En otoño, coincidiendo con la recolección de la aceituna, se organizan actividades relacionadas con el olivar que permiten a los visitantes conocer de primera mano el proceso tradicional de elaboración del aceite de oliva.
Información práctica
Cómo llegar: Desde Jaén capital, se accede a Higuera de Calatrava por la A-316 en dirección a Córdoba, tomando después carreteras secundarias que conectan con el municipio. El trayecto de aproximadamente 50 kilómetros se realiza en menos de una hora, atravesando paisajes representativos de la campiña olivarera.
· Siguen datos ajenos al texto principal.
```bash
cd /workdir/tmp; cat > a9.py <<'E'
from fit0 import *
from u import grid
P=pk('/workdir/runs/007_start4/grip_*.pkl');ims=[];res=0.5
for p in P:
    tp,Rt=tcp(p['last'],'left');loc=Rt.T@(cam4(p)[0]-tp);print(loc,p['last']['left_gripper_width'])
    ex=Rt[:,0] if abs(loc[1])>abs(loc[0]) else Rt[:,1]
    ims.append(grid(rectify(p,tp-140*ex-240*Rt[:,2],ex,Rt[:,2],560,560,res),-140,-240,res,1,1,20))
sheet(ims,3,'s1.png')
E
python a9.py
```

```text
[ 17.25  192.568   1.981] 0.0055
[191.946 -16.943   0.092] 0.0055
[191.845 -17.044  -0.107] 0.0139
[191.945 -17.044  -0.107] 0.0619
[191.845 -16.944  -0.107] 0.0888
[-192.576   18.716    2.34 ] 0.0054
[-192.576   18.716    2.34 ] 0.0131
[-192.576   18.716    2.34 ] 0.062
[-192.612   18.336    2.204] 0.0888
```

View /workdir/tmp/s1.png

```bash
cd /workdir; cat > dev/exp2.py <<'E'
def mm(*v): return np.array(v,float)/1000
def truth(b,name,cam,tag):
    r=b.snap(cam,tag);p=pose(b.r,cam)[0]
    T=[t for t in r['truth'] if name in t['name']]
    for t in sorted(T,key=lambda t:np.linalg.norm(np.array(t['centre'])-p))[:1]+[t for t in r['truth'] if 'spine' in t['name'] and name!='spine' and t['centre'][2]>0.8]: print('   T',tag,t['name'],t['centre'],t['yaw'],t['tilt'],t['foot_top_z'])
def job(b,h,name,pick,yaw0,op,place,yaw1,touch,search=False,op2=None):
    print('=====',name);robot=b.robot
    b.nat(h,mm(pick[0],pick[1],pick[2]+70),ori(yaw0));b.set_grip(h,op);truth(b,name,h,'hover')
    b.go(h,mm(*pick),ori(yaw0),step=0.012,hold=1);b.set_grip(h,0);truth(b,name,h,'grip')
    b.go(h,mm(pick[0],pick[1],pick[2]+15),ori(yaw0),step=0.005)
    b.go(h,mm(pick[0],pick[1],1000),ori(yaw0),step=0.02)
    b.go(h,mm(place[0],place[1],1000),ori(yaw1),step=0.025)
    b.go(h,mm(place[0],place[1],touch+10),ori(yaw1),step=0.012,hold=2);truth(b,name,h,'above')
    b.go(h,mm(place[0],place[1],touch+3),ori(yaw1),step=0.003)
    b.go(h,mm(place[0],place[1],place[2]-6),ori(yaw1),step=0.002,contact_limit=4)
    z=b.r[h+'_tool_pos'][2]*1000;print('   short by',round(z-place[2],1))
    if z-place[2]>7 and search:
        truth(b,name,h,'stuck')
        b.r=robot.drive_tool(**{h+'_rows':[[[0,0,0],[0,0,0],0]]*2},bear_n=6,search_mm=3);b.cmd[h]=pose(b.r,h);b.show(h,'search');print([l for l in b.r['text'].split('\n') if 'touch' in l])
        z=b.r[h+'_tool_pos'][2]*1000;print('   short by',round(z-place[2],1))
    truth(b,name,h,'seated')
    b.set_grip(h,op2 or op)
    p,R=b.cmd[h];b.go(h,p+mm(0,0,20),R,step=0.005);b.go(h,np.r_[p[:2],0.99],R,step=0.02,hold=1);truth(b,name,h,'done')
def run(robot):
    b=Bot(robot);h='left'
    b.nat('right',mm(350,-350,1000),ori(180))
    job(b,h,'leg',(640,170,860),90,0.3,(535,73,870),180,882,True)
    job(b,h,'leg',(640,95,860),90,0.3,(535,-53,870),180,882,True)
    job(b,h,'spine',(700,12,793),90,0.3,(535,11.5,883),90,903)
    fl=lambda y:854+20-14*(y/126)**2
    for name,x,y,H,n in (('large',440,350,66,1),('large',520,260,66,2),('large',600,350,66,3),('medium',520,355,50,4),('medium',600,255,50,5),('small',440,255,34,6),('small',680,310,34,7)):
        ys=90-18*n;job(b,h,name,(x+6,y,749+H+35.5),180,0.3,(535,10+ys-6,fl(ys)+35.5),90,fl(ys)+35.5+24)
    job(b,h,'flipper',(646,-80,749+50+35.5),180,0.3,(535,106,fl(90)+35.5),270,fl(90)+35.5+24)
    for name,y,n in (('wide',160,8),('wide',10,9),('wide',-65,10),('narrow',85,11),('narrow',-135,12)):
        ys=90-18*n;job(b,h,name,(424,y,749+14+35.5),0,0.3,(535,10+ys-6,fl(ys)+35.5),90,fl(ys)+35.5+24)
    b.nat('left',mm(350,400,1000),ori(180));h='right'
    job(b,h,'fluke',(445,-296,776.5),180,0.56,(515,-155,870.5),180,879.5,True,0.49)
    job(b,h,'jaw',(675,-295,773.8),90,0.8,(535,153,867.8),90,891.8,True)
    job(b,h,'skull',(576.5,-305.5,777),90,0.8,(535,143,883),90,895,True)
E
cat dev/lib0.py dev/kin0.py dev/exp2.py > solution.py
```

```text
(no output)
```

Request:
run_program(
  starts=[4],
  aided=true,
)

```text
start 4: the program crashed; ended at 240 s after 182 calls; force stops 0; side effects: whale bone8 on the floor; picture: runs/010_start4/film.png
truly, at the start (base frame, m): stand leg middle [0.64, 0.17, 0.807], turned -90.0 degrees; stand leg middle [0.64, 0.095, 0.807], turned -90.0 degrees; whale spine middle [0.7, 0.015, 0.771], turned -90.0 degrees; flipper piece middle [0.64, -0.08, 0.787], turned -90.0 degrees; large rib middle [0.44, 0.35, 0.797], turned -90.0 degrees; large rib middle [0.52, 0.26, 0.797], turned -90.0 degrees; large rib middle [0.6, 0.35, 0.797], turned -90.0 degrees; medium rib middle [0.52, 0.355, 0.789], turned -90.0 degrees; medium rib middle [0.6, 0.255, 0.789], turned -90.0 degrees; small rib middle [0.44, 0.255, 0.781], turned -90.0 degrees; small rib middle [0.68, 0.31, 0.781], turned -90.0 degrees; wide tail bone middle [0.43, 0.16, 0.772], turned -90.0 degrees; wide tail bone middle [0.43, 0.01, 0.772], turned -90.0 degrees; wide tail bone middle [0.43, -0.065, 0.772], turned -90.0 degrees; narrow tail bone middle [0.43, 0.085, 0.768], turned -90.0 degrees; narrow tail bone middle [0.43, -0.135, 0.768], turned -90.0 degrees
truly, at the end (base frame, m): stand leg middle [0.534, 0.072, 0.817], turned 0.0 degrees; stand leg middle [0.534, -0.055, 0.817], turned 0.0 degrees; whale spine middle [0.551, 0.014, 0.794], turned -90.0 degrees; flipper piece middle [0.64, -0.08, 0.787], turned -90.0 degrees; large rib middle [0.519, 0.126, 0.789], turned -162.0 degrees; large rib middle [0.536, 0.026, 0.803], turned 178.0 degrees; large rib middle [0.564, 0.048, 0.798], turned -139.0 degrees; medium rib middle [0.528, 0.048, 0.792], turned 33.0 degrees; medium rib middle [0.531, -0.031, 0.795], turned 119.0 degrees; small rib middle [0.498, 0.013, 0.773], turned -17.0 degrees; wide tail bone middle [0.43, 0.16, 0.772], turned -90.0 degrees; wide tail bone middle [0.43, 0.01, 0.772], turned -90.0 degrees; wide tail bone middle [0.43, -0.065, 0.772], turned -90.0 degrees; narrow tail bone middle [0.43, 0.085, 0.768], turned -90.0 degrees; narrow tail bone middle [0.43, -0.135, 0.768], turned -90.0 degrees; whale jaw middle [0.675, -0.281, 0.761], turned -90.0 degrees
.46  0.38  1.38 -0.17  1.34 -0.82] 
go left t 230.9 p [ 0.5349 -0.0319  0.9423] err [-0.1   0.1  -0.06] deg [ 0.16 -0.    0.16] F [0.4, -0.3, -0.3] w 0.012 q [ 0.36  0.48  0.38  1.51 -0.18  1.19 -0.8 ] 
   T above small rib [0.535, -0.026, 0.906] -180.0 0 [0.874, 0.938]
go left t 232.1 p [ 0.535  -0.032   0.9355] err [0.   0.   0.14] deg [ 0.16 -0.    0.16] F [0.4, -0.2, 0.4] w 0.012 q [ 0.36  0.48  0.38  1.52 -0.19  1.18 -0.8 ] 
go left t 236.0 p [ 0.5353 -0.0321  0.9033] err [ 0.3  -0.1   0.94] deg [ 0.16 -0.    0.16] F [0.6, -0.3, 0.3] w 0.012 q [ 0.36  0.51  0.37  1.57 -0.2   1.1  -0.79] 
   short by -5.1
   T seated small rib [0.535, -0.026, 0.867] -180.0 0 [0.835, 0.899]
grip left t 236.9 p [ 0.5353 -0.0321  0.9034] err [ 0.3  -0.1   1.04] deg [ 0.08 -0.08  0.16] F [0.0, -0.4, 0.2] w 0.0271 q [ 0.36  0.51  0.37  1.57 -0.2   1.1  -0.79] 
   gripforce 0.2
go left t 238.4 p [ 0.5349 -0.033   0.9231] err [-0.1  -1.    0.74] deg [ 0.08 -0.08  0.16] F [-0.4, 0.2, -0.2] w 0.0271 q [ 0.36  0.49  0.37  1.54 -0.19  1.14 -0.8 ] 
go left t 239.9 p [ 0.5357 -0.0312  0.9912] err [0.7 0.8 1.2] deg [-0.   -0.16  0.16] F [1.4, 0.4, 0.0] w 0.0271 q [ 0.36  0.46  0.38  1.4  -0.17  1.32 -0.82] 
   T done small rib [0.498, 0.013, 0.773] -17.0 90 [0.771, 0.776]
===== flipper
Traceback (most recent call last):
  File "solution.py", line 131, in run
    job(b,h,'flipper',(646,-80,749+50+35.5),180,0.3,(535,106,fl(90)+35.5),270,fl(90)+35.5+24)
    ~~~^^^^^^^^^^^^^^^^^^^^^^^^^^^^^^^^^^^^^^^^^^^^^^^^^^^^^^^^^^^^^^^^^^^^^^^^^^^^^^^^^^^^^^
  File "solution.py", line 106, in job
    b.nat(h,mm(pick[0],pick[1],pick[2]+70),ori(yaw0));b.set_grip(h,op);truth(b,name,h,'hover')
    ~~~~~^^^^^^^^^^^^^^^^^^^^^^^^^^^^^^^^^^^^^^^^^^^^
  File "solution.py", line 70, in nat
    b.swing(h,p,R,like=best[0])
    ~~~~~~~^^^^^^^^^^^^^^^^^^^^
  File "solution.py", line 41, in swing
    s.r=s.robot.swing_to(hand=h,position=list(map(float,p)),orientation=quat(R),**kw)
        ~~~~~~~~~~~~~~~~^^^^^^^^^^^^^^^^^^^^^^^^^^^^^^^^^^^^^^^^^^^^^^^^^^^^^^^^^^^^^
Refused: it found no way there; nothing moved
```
Mejor época para visitar: La primavera (marzo-mayo) ofrece temperaturas suaves y campos verdes, ideal para senderismo y fotografía. El otoño (octubre-noviembre) permite vivir la experiencia de la recolección de aceituna. Los veranos son calurosos pero perfectos para disfrutar de las fiestas locales.
Consejos: Se recomienda contactar previamente con el ayuntamiento para conocer actividades y festividades programadas. Llevar calzado cómodo para caminar por terreno rural y protección solar durante los meses de verano.